The price of Bitcoin (BTC) continues to drop after smashing through critical support levels more than ten days ago — taking the first and foremost cryptocurrency into historic oversold conditions. How oversold can it get? Let’s take a look at a little Bitcoin price analysis.
Unless you live under a rock or don’t follow Bitcoin whatsoever, you’re probably already well aware of the fact that the price of BTC collapsed through critical support at around $6000 more than ten days ago — creating a cascading effect and dragging the entire altcoin market down with it.
Relative Strength Indexes
Bitcoin has never been more oversold on the standard daily Relative Strength Index (RSI) — a technical indicator used in the analysis to illustrate current and historical strength or weakness.
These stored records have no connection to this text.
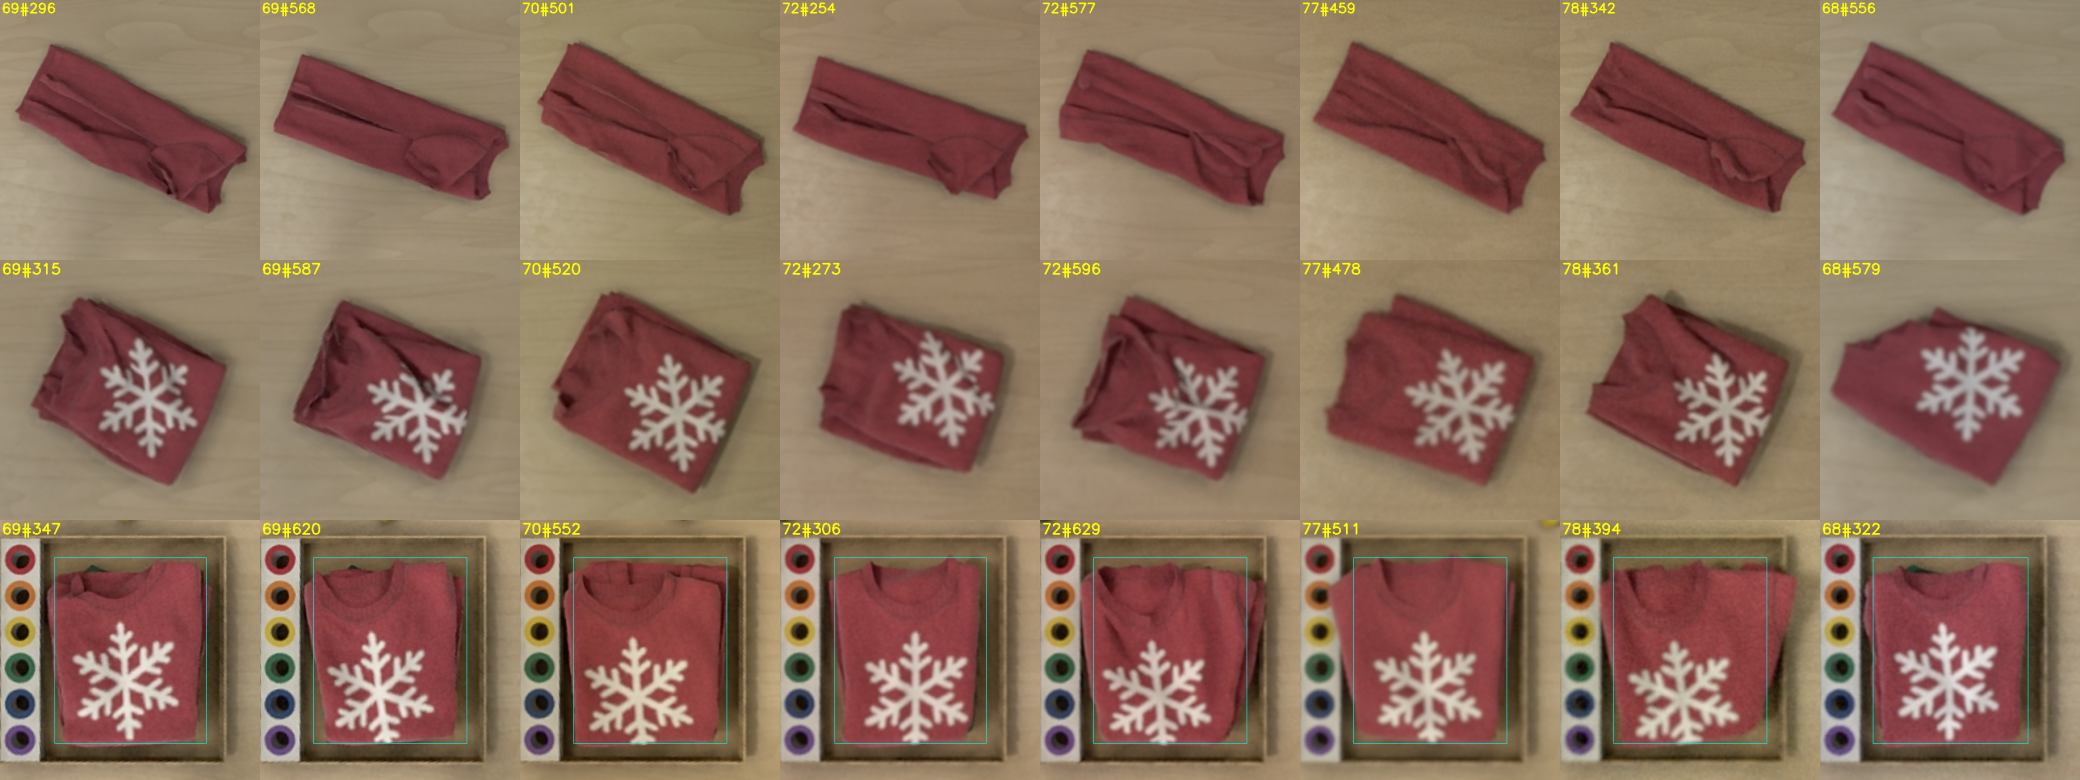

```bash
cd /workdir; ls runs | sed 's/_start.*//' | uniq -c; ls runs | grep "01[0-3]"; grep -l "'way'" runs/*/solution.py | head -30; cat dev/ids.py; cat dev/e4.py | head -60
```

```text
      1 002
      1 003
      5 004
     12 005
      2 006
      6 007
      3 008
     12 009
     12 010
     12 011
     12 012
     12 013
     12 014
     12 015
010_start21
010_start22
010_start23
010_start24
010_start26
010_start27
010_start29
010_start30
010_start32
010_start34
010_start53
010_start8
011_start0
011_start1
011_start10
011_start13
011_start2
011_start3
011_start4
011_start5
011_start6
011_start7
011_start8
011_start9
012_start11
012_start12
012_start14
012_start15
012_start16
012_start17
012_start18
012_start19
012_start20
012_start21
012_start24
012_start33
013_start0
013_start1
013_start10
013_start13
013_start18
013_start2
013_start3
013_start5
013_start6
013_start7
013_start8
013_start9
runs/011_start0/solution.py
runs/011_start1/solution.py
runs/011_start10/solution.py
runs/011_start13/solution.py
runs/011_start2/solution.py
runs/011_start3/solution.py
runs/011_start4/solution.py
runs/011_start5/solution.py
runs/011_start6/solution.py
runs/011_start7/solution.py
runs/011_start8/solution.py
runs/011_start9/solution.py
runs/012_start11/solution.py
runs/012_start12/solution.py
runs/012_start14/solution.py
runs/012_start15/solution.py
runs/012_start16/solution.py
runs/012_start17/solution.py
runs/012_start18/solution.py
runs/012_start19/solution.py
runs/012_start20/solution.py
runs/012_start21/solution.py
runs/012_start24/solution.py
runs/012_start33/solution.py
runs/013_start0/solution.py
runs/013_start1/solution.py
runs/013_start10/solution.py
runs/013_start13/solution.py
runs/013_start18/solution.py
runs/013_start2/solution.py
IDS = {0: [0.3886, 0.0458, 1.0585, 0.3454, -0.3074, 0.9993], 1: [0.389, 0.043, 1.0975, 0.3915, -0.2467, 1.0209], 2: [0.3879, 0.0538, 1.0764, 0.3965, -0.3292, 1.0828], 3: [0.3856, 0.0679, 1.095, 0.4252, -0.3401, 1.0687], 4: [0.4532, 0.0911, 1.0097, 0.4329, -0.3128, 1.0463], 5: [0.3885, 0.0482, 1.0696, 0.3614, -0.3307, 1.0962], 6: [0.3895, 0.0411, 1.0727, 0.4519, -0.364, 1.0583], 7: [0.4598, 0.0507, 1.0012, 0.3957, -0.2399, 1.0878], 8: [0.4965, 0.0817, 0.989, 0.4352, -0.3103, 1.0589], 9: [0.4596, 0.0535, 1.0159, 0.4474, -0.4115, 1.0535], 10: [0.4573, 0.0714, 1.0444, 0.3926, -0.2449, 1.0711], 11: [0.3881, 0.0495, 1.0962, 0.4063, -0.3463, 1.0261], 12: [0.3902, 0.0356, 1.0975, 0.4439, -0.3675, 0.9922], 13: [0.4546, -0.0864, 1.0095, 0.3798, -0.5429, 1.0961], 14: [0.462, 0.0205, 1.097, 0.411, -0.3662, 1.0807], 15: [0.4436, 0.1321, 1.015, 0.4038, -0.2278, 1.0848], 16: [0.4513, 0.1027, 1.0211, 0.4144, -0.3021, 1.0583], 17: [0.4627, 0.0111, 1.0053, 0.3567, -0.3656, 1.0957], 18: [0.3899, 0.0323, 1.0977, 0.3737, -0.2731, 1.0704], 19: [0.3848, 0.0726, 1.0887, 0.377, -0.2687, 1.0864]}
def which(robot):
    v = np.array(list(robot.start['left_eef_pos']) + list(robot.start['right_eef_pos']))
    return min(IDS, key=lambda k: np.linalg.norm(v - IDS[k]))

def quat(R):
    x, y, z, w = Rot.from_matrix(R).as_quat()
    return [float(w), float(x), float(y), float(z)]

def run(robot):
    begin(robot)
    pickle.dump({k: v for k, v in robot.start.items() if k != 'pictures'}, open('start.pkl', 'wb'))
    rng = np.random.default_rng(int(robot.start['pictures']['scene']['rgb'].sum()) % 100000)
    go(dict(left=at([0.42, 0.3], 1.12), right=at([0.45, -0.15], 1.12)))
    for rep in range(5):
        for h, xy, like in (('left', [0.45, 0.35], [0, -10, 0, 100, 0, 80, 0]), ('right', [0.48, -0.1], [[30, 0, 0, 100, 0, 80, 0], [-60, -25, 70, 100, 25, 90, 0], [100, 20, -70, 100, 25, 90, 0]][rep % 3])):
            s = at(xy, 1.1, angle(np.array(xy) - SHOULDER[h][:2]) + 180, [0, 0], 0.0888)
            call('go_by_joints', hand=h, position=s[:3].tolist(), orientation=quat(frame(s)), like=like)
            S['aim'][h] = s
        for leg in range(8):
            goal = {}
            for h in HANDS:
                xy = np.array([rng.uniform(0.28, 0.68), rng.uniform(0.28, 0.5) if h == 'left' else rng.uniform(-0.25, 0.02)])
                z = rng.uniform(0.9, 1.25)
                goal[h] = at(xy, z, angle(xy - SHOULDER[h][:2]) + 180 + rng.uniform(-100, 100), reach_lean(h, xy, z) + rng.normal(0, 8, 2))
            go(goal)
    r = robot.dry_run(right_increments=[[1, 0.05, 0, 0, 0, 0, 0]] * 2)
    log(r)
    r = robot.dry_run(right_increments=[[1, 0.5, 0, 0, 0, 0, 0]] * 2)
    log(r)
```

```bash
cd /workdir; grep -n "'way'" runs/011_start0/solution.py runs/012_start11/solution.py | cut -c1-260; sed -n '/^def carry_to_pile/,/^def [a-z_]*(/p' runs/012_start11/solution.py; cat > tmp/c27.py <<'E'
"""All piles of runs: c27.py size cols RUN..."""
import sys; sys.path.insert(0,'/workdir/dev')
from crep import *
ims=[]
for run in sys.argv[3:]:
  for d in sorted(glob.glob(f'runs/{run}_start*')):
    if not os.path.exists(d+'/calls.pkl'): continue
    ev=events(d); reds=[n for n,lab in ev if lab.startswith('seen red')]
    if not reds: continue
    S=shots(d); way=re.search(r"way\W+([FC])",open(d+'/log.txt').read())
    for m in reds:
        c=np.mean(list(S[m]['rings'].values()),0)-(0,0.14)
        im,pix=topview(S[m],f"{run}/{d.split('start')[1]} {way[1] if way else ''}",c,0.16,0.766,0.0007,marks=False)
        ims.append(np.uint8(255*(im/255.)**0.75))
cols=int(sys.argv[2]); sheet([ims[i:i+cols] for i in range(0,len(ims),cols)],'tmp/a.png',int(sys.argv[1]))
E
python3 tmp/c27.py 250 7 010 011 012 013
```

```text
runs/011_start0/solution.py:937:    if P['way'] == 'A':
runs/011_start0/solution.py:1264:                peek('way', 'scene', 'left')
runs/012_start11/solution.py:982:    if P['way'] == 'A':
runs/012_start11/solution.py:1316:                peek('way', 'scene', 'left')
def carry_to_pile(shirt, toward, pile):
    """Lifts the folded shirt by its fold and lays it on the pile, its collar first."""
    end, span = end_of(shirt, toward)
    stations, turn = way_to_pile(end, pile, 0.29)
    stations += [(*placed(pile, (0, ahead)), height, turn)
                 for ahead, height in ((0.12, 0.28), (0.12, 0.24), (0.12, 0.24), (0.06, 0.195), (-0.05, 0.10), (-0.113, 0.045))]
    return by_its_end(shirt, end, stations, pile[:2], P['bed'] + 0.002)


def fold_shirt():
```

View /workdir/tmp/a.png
As shown below, the RSI is hanging out well below the 20.0000 level — and has been for quite some time. This indicates that BTC is currently oversold, suggesting that the market-leading cryptocurrency is due for some buy action.
The above chart also illustrates the fact that the daily Stochastic Relative Strength Index is also spending a lot of time in oversold territory. Making matters worse, it is currently experiencing a bit of a bearish cross, indicating that more selling may be inbound before momentum reverses.
Perhaps even more interesting is the fact that the weekly RSIs are also approaching oversold conditions — a rarity when it comes to Bitcoin (BTC).
As illustrated above, the weekly RSI has headed straight downwards and is just about touching the bottom line — indicating that we are close to entering oversold conditions on this longer timeframe.
Meanwhile, the Stochastic RSI is also re-entering oversold conditions. If history is any indication, the weekly Stoch RSI likes to hand out down there for some weeks — so it may be some time before we see a legitimate relief rally occur. Until then, one should expect little more than dead-cat bounces and guppy rallies in the near-term.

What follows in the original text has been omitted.